The literature concerning CK-based radioablation of PC patients is quite broad. The vast majority of publications present very good results. One of the largest patient groups (1100) is presented in a metaanalysis by King et al. [11]. All patients were treated with a fd of 7.25 Gy to a TD of 36.25 Gy (median FU 36 months). The 5-year biochemical failure-free survival rate (bFFS) was 93% for the whole group, 95% for low risk (LR), 83% for intermediate risk (IR) and 78% for high risk (HR) cancer patients. The largest single center group was described by Katz et al. [12]. 515 PC patients treated to a TD of 35-36.25 Gy are reported (median FU 72 months). The bFFS for LR, IR and HR were 95.8%, 89.3% and 68.5% respectively. Concerning the group of 477 LR and IR patients (TD of 35-36.25 Gy) reported by Katz, PSA decreased from 5.3 to 0.11 ng/ml [13].

In the aforementioned study, Grade 2 acute adverse effects (GU and GI) affected 5% of patients. Late G2 GU and GI reactions were reported in 9.1% and 4% of patients respectively [12]. In another study (a 6-year report), Katz also describes late G3 adverse effects – 2% and 6% for GU and GI respectively [14]. A rather substantial percentage of GU late adverse effects is also described by Chen et al. on the basis of 204 patients (TD of 35-36.25 Gy) – three years after treatment, 5.7% reported leaking more frequently than once a day, 6.4% required pad usage and 10.8% indicated frequent dribbling [15]. Another large review of 1472 patients shows a very low percentage of severe acute effects after CK-based treatment of PC patients (G2 – 5–42% GU and 0–27% GI; G3 – 0.5% GU and 0% GI) [16]. The same authors report 0-29% of GU G2 and 1.3% of GU G3 late effects. Joh et al. report 11.5% of moderate and 8.5% of severe acute GI reactions (diarrhea) and only 1.5% of late GI events (2 years after treatment) in the group of 269 patients irradiated to a TD of 35.0–36.25 Gy [17]. However, Bhathasalli et al. describe 14.5% of GU late effects in a group of 228 patients with a minimum FU of 24 months [18]. In the group of 100 patients irradiated to 35 Gy (5 fractions), Bolzicco et al. describe 12% of G2 GU, 18% GI acute and 3% of G2 and 1% G3 GU late reactions [19].
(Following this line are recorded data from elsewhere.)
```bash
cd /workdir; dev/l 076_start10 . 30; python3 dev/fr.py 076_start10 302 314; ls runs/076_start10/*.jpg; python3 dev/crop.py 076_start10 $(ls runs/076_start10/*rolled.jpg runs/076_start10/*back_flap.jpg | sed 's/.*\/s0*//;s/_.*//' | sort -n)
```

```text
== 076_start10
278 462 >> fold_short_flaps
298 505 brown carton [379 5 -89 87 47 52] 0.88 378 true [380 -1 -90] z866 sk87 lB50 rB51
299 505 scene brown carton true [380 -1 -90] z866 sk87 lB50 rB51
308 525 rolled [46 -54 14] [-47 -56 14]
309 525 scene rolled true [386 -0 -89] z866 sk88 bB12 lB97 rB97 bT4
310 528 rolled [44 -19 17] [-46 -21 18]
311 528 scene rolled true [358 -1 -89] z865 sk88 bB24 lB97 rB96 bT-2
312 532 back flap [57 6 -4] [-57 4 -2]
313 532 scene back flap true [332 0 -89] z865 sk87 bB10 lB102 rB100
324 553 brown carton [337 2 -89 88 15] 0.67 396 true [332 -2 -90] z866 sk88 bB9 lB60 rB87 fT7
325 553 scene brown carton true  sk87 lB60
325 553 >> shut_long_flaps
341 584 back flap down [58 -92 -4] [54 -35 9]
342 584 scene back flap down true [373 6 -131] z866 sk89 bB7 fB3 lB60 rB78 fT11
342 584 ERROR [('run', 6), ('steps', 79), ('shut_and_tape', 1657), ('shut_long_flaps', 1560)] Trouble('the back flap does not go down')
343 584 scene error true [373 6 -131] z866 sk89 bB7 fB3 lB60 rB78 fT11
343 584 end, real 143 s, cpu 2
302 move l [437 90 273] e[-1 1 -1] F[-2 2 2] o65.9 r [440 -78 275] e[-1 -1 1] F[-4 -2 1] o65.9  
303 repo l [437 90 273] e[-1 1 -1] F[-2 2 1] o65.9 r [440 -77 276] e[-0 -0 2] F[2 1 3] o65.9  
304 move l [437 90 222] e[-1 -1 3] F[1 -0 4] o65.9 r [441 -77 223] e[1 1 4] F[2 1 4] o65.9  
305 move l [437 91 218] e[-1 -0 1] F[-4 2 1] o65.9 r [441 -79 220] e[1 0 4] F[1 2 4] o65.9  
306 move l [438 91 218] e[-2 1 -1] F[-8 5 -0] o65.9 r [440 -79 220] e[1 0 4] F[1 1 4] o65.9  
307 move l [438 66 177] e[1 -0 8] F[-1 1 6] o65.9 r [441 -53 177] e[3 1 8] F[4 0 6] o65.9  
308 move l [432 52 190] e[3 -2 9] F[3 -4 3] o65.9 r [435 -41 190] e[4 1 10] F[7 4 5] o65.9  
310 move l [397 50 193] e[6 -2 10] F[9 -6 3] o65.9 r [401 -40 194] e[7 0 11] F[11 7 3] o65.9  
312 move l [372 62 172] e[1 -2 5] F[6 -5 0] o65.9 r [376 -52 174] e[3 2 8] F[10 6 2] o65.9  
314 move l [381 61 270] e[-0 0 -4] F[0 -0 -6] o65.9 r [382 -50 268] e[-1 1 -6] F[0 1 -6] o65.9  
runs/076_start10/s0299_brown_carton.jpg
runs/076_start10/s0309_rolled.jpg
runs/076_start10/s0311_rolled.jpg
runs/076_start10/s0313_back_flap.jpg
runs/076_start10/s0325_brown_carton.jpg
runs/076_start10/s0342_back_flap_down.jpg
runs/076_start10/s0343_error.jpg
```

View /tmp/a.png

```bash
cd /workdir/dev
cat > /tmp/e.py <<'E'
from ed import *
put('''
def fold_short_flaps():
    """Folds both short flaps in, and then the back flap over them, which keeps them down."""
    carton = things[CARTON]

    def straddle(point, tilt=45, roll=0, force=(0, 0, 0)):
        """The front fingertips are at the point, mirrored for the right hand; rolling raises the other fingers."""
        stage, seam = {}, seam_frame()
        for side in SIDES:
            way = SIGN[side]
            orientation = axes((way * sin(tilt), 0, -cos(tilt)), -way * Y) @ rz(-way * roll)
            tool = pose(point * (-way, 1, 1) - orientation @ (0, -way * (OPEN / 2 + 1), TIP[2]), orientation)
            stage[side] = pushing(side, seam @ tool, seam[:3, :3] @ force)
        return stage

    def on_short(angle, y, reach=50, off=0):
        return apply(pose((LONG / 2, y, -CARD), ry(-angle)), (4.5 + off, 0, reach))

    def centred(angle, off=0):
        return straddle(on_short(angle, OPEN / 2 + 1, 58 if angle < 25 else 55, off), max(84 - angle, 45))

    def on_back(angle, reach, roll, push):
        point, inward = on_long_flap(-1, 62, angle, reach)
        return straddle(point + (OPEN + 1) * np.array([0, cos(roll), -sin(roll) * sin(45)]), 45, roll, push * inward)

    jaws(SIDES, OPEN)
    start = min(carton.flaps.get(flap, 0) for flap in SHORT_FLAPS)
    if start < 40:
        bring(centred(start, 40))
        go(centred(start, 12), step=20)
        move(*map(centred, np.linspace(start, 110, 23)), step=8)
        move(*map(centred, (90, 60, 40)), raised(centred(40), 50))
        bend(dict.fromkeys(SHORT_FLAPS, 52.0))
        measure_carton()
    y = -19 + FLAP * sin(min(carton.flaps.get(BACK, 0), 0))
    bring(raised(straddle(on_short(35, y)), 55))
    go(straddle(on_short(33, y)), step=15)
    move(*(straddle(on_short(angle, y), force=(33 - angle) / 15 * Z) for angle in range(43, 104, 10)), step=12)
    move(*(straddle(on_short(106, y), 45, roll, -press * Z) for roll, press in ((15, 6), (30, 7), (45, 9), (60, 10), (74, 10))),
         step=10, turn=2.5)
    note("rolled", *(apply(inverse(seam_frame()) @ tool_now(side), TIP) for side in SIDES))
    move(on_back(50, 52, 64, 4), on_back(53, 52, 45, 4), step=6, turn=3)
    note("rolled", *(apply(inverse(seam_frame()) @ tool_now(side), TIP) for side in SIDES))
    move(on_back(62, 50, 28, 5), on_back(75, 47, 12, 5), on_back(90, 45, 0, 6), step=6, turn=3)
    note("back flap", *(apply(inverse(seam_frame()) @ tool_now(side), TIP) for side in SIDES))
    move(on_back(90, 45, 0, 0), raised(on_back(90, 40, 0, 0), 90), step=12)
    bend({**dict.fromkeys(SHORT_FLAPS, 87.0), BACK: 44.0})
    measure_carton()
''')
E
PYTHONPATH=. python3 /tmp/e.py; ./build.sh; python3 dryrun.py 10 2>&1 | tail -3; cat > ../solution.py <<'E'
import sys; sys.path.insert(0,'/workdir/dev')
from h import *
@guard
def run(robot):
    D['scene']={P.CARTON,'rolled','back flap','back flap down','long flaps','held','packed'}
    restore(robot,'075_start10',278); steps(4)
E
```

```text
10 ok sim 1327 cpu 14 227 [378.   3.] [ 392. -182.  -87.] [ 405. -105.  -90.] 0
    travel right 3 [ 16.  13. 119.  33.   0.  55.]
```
Similarly, as in metaanalyses and in the aforementioned large single center patients’ group, the authors also report very good results in the smaller single center series. Bernetich et al., in a group of 142 patients irradiated to a TD of 35-36.25 Gy in 5 fractions, present a 5-year 100% success rate bFFS for very low risk (VLR), 91.7% for LR, 90% for IR and 86.7% for HR patients [20]. Fuller et al. report a decrease in PSA median from 5.4 before treatment (4 x 9.5 Gy) to 0.05 ng/ml 5 years later (bFFS 96.2%) in the group of 79 LR and IR patients [21]. In spite of a very aggressive radioablation schedule, acceptable percentages of G2 acute and G3 late GU adverse events were observed (10% and 6% respectively). A survey published by Oliai et al. (70 patients) showed, during a 3-year-long observation, 100%, 95% and 77.1% of bFFS for LR, IR and HR patients respectively irradiated to a TD of 35–36.25 Gy delivered in five fractions [22]. In the smallest discussed study by Janowski et al., concerning the irradiation of 57 patients (LR, IR, HR [9 patients]) with a large prostate (>50 ccm) to 35–36.25 Gy (5 fractions), a 2-year observation revealed a decrease in PSA median from 6.5 to 0.4 ng/ml and a relatively high percentage of late GU G2 (49.1%) adverse effects [23].

It is very difficult to compare our results (longest observation period 26 months) to those mentioned above – with a substantially longer FU. Moreover, considering the analysis of percentages of late (lack of G3, the maximum observed percentage of G2 – 0.7% for GI and 3.4% for GU) and acute (the maximum observed percentage of G3 – 0.6% for GI and 1% for GU; 2.1% GI and 8.5% GU of G2) adverse effects observed in the analyzed group, these are even lower than those reported by other publications.

CONCLUSIONS

We conclude from the above results and discussion that CyberKnife-based radioablation in low and intermediate risk prostate cancer patients is an effective and safe radiation modality, enabling the achievement of a very low percentage of biochemical failures (0.5%) and adverse effects during a 26-month-long follow-up. The final effects require a longer observation of the treated group.